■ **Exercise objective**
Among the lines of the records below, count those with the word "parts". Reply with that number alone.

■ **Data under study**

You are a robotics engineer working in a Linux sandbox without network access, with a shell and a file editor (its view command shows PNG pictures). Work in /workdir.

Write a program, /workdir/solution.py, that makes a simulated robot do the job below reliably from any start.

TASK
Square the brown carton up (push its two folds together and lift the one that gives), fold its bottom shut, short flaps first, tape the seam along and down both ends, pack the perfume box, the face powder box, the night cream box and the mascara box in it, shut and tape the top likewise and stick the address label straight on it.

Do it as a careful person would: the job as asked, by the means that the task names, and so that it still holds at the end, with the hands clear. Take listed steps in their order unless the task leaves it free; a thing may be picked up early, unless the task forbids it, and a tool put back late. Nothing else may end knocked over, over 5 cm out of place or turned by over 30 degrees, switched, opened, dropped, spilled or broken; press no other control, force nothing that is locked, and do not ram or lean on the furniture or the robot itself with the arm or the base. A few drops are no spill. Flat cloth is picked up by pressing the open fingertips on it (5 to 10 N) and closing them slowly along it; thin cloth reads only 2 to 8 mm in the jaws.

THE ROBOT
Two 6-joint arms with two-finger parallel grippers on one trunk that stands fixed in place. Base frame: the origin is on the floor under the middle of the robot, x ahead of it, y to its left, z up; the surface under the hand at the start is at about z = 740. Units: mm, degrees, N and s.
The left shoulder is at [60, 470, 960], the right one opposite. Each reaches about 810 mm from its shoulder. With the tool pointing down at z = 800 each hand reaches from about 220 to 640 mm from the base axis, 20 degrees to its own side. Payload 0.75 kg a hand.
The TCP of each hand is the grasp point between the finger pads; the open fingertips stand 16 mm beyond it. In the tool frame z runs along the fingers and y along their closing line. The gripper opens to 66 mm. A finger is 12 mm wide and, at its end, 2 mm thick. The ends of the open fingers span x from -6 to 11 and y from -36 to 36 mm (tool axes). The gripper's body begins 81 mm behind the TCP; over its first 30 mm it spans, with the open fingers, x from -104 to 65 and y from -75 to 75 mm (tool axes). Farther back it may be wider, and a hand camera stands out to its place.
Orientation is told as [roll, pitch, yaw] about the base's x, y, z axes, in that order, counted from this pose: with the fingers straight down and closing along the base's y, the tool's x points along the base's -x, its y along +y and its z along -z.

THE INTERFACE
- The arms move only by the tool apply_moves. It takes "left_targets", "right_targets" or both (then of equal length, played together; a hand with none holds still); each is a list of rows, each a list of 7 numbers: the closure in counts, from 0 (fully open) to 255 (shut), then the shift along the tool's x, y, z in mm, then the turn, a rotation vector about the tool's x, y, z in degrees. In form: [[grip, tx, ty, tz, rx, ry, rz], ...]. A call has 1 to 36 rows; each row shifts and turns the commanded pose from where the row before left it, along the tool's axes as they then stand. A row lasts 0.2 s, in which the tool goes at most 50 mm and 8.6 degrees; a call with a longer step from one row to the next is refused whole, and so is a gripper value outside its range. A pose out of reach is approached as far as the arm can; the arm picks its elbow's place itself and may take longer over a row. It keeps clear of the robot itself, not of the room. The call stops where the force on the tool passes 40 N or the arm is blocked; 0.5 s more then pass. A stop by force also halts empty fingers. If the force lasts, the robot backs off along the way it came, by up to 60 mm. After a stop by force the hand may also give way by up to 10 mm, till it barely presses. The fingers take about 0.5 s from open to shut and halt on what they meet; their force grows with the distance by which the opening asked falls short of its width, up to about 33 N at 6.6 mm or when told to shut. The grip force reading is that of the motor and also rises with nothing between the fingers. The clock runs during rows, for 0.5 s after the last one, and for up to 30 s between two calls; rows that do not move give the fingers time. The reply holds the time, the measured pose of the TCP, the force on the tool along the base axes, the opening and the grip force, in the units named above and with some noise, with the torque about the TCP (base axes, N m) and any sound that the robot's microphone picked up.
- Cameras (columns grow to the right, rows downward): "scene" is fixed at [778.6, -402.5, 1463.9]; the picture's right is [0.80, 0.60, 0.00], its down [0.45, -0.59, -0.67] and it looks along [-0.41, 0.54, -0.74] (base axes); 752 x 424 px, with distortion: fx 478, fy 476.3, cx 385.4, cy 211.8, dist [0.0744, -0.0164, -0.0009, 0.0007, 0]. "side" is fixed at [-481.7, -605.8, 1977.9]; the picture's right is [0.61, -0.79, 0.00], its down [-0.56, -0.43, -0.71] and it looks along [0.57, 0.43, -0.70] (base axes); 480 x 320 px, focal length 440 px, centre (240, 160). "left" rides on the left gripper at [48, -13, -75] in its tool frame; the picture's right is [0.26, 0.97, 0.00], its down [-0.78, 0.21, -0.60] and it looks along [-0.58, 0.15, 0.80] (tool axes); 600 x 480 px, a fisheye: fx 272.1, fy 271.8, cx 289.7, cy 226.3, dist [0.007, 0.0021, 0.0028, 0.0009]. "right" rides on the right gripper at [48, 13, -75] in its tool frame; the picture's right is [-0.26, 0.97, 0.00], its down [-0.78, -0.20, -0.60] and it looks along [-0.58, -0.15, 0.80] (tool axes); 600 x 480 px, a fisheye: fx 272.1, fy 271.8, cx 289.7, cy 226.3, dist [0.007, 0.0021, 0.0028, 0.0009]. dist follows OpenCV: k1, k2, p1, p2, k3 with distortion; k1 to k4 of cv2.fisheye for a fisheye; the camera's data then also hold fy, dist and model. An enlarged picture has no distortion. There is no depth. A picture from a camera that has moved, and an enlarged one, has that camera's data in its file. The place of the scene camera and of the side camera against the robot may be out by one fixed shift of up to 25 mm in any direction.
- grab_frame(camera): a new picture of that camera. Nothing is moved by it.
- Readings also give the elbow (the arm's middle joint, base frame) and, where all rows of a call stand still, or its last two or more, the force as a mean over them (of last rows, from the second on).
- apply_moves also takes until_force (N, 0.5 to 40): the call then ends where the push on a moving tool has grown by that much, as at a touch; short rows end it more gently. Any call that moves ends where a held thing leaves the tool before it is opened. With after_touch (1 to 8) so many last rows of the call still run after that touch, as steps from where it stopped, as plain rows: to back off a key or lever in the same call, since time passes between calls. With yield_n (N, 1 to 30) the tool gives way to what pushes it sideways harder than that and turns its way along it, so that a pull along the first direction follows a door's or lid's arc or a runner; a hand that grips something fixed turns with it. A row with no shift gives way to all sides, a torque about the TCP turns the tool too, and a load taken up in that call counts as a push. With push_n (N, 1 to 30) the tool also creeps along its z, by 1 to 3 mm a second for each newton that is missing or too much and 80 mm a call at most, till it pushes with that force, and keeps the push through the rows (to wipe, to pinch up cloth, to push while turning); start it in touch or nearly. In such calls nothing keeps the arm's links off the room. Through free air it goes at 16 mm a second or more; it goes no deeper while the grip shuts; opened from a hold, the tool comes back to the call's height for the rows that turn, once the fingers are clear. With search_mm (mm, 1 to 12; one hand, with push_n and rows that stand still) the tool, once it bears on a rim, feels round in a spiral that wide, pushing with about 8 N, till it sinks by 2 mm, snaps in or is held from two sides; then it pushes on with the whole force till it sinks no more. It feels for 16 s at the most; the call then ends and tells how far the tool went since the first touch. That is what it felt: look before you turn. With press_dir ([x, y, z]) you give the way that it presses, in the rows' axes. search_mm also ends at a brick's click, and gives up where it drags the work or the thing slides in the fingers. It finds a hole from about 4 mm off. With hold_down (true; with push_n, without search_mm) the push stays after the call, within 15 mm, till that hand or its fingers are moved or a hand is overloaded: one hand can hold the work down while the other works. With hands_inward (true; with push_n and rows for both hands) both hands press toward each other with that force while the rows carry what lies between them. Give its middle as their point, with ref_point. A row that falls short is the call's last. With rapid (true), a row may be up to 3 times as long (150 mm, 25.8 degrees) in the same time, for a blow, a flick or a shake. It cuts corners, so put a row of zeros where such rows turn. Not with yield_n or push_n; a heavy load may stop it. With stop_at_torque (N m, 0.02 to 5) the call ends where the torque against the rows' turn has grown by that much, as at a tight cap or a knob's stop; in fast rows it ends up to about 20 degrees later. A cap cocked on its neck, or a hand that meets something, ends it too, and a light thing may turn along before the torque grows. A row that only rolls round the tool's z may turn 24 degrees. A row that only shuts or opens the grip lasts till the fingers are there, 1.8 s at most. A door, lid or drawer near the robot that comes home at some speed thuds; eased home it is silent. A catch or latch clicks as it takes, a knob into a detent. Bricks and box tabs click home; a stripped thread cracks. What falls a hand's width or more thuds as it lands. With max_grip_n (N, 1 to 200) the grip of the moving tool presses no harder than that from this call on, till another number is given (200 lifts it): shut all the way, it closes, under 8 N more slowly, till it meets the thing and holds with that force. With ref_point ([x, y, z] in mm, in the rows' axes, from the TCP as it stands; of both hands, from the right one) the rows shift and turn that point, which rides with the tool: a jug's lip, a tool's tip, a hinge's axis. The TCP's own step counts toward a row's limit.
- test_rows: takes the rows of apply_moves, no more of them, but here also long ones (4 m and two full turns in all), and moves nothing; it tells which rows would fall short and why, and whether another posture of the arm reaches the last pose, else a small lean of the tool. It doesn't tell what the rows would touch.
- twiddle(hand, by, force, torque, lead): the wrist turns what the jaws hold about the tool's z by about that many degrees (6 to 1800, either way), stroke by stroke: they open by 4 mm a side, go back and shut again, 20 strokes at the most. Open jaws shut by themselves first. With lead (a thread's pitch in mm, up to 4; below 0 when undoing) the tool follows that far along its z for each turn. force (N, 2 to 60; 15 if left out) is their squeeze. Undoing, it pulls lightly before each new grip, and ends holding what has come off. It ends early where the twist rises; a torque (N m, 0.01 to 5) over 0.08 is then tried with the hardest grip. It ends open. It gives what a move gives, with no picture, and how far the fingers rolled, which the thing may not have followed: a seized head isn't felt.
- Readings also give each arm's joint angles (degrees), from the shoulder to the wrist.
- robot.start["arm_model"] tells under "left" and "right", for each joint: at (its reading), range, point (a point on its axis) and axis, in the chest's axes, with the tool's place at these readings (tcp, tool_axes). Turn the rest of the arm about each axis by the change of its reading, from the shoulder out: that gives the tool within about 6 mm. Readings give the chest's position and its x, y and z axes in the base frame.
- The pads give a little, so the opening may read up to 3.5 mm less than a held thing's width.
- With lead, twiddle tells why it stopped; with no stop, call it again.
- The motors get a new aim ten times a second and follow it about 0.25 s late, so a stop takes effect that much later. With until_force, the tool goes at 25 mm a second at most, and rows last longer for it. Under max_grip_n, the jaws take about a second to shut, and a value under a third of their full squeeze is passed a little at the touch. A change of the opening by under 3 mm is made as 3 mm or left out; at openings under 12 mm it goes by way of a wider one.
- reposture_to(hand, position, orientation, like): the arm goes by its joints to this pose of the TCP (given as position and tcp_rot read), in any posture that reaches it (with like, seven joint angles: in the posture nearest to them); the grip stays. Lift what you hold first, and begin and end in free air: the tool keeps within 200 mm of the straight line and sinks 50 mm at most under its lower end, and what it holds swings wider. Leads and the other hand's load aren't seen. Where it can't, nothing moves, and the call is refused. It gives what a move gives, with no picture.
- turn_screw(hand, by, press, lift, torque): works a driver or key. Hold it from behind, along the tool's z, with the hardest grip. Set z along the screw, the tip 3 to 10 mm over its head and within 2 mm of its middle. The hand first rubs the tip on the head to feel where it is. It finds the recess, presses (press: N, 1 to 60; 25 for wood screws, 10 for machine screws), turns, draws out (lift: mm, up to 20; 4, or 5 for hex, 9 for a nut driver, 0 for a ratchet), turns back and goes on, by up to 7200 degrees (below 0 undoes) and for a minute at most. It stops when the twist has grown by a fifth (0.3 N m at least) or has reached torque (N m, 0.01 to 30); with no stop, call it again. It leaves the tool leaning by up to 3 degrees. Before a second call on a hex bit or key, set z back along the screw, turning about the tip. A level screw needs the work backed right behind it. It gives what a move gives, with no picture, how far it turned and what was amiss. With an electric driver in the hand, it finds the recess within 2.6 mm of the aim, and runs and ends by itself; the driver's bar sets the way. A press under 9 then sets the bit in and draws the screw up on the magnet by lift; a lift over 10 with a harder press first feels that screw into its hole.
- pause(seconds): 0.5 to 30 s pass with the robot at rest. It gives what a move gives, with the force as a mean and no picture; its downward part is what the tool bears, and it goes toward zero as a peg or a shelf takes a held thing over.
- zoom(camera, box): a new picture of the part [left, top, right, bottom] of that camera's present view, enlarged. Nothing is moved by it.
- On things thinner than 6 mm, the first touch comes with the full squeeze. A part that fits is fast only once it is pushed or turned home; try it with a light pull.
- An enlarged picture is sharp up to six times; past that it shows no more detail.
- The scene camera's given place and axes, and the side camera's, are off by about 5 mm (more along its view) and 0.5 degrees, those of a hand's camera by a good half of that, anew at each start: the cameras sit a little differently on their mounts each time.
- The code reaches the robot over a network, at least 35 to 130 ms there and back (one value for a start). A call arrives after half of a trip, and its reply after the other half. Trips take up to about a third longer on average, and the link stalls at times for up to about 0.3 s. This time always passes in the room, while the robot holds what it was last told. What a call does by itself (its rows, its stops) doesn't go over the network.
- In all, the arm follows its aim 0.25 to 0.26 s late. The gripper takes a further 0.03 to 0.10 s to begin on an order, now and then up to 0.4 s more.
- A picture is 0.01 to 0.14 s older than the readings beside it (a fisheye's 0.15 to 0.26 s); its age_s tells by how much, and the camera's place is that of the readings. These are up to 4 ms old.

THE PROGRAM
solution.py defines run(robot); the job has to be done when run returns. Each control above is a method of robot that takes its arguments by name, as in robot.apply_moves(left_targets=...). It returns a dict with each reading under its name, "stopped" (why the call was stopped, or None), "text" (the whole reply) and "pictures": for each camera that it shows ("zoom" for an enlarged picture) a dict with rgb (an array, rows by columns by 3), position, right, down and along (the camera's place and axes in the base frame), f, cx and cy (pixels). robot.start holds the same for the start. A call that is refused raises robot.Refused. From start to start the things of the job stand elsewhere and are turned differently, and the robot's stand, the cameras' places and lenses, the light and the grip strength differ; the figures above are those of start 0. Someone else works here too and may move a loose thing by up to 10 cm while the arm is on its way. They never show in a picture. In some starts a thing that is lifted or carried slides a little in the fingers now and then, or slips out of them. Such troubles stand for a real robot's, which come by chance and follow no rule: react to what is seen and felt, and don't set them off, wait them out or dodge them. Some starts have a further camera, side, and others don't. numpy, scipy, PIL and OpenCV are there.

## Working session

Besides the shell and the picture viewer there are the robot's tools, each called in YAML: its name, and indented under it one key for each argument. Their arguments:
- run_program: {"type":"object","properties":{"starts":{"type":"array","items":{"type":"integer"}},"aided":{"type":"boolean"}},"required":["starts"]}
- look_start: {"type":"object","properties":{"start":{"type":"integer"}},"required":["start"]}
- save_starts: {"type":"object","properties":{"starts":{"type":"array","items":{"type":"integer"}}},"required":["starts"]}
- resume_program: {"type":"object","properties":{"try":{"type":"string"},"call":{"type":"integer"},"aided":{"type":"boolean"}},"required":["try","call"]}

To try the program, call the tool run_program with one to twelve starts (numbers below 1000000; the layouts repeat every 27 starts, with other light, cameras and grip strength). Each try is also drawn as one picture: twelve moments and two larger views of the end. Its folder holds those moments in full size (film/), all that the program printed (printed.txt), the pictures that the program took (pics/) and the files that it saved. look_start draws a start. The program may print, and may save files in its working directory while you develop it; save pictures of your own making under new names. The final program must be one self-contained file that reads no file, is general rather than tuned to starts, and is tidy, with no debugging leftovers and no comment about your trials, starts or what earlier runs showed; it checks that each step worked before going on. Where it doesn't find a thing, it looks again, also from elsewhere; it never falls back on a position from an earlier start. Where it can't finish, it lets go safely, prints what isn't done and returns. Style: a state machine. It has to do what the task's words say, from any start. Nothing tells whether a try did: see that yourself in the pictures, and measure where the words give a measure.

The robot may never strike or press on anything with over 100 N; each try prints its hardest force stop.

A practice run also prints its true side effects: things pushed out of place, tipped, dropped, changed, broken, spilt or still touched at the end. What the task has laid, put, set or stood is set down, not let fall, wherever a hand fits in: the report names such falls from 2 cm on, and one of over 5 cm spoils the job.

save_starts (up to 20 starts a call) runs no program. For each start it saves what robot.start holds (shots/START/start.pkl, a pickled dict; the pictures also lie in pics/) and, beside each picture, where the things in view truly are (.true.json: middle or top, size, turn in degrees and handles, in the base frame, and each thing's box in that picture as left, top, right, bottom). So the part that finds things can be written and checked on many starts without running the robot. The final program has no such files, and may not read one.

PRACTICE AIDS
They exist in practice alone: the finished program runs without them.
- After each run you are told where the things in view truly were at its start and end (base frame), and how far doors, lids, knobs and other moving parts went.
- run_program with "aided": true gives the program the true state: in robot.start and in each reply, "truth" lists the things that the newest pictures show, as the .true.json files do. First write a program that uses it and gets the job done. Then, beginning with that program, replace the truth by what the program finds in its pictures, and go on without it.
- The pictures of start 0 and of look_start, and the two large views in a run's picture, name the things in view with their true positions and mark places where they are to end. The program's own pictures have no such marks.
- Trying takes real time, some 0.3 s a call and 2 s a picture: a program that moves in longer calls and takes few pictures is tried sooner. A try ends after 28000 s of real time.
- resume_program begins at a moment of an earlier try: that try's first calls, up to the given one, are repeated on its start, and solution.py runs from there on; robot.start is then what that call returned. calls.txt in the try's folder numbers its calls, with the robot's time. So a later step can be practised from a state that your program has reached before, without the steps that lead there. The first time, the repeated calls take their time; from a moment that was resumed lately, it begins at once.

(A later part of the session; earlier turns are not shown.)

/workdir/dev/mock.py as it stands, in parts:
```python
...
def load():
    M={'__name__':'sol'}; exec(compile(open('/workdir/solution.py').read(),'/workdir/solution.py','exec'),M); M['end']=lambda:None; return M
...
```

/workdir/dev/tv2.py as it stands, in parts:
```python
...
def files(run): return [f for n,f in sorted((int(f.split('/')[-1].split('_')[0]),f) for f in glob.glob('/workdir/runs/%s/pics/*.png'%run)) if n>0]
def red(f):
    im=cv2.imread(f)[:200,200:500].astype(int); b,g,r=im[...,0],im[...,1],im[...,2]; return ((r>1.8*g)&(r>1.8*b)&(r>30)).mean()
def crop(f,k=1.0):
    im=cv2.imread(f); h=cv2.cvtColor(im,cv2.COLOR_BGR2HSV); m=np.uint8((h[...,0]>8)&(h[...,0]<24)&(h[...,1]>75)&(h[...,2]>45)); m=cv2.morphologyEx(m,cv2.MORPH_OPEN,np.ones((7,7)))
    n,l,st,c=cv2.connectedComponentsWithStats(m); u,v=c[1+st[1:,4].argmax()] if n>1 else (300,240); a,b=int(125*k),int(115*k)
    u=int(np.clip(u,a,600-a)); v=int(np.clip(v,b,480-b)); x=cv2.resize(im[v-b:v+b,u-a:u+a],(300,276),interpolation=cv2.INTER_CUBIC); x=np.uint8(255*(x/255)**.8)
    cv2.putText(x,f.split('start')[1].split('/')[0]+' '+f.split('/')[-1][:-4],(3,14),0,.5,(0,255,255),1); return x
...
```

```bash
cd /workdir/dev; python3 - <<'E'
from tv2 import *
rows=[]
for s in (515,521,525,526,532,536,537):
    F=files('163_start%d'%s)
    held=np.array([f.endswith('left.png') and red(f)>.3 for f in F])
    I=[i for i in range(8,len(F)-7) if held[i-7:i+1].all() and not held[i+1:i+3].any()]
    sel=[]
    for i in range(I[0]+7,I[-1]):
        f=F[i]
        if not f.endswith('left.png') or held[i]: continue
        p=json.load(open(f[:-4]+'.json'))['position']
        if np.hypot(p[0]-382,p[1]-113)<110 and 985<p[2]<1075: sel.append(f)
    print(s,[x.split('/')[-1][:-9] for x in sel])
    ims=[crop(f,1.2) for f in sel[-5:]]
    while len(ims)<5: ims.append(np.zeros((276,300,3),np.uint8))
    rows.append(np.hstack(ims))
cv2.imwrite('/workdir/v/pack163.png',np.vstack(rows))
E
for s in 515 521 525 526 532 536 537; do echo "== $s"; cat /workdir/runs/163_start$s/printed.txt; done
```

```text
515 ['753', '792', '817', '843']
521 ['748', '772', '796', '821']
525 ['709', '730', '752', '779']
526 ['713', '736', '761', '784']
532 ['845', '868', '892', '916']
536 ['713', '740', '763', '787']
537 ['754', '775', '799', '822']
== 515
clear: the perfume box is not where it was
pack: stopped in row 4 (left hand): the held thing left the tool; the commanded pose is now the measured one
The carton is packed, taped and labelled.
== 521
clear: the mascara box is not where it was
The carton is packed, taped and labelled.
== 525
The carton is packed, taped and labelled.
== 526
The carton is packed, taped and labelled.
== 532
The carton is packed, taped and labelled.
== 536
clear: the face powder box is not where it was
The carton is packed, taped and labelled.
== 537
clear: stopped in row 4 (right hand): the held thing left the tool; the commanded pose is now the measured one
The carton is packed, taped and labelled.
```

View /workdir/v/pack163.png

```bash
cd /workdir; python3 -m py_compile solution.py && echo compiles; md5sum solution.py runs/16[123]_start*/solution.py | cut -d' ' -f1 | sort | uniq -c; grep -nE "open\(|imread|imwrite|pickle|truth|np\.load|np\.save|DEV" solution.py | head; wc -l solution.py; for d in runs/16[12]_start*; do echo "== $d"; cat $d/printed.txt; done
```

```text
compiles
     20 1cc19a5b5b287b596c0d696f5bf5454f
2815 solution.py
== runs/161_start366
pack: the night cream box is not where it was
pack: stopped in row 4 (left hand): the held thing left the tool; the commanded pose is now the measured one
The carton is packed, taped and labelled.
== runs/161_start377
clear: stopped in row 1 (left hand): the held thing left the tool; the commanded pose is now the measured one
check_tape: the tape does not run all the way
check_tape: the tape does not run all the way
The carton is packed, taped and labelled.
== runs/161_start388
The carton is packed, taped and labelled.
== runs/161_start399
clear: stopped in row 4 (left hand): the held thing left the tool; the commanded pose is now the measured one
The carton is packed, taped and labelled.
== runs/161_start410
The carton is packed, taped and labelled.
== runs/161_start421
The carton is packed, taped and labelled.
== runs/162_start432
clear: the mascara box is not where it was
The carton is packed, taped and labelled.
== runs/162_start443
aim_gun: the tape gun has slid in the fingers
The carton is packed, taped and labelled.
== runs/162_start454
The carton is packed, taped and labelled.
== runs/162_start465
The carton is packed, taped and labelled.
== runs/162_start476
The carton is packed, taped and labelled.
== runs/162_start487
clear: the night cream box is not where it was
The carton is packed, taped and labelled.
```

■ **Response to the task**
3